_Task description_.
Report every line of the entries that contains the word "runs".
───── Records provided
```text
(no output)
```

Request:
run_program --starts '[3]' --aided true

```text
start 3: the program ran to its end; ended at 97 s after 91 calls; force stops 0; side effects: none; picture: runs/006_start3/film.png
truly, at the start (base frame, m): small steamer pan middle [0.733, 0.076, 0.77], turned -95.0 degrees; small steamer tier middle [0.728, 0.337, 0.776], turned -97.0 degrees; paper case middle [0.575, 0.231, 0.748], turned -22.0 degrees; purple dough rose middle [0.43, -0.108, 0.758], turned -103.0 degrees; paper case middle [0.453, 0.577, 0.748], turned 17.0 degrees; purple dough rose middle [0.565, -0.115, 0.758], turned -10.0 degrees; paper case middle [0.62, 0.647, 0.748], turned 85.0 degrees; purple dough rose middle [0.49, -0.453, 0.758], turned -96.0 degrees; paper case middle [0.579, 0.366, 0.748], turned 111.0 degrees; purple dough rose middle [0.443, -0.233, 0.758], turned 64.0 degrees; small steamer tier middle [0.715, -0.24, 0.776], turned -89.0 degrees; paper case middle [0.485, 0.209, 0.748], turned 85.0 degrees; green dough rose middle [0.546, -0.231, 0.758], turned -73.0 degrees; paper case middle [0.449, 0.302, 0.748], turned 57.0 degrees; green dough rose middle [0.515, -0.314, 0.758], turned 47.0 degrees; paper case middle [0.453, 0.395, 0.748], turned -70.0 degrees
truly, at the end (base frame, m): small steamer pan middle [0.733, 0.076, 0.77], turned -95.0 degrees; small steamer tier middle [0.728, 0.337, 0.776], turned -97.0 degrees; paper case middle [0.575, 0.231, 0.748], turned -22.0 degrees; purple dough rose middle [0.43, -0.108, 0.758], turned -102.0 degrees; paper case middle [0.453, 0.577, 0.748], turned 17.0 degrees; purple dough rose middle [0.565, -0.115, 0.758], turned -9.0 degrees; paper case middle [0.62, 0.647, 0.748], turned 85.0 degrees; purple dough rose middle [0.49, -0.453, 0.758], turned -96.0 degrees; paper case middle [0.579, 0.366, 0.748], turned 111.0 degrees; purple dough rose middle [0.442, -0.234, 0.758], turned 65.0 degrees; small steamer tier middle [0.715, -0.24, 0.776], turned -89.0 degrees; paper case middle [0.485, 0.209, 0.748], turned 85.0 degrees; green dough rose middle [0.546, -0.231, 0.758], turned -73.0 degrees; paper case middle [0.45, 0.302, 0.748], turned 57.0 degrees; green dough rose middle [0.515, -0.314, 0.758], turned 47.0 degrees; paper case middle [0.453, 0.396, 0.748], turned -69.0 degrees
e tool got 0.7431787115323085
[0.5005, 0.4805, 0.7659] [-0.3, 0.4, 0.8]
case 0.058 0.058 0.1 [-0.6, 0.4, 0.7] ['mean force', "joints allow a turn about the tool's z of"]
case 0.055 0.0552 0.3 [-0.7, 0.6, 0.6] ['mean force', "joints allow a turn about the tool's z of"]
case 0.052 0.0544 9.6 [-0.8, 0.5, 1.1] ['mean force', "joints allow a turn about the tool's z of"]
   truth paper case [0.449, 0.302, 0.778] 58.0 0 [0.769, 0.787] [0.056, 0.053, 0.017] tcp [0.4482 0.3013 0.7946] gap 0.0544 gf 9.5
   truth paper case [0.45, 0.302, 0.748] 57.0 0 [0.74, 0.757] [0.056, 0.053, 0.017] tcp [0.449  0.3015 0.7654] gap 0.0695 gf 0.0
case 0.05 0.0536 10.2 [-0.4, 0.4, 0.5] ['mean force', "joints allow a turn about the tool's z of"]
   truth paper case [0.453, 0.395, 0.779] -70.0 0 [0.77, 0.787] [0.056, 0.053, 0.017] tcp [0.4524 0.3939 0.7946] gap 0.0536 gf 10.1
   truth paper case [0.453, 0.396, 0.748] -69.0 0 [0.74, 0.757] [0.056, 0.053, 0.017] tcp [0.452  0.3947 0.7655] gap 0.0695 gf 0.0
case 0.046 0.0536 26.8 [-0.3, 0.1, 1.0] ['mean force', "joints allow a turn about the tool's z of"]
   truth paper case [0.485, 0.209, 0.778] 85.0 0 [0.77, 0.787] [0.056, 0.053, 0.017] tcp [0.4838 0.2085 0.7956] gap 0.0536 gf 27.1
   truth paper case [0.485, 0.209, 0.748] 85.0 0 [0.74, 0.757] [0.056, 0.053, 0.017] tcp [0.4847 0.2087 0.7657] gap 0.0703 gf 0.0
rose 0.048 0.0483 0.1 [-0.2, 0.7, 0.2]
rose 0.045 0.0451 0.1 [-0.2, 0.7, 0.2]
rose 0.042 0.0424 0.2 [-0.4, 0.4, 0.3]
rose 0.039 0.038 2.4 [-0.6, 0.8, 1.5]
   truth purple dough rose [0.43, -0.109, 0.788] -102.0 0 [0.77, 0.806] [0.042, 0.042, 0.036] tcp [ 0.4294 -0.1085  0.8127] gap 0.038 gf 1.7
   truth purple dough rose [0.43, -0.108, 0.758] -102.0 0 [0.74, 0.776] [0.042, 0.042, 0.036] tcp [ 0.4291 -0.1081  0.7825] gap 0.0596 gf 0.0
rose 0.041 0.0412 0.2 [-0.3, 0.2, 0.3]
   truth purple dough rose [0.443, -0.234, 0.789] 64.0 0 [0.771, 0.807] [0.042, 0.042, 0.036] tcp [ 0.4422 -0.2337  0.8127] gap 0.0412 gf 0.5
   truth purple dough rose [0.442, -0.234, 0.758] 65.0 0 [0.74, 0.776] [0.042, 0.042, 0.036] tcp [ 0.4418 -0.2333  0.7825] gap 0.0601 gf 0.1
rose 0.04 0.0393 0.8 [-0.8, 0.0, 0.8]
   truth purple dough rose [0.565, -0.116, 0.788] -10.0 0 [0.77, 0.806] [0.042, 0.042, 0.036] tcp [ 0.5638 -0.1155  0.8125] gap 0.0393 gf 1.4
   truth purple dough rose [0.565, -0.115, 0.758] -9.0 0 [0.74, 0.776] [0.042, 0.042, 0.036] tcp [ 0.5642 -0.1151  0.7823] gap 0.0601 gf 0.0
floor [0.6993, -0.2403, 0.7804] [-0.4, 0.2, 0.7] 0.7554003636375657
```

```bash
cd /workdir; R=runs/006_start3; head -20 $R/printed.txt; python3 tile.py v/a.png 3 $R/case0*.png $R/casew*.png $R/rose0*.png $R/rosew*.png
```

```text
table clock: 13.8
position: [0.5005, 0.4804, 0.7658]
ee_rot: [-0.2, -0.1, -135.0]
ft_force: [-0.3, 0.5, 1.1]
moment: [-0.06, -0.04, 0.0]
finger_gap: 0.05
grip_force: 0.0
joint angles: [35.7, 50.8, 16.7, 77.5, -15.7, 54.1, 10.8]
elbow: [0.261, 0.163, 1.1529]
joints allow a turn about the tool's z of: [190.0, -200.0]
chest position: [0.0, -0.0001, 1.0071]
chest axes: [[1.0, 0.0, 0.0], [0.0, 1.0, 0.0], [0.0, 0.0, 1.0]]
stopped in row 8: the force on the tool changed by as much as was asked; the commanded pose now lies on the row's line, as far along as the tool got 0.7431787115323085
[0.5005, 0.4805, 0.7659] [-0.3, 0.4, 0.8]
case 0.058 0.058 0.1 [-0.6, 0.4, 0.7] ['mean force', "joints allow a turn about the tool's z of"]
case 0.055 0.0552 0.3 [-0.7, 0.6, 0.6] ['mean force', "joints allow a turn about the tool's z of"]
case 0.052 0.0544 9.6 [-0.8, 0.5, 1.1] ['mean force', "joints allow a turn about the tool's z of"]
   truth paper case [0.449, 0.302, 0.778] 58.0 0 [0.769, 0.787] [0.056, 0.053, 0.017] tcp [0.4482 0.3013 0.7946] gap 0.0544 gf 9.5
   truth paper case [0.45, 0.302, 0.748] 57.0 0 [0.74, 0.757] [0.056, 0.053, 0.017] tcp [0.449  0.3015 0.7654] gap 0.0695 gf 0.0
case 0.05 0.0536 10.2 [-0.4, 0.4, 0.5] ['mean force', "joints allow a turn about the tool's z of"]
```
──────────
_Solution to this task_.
start 3: the program ran to its end; ended at 97 s after 91 calls; force stops 0; side effects: none; picture: runs/006_start3/film.png
cd /workdir; R=runs/006_start3; head -20 $R/printed.txt; python3 tile.py v/a.png 3 $R/case0*.png $R/casew*.png $R/rose0*.png $R/rosew*.png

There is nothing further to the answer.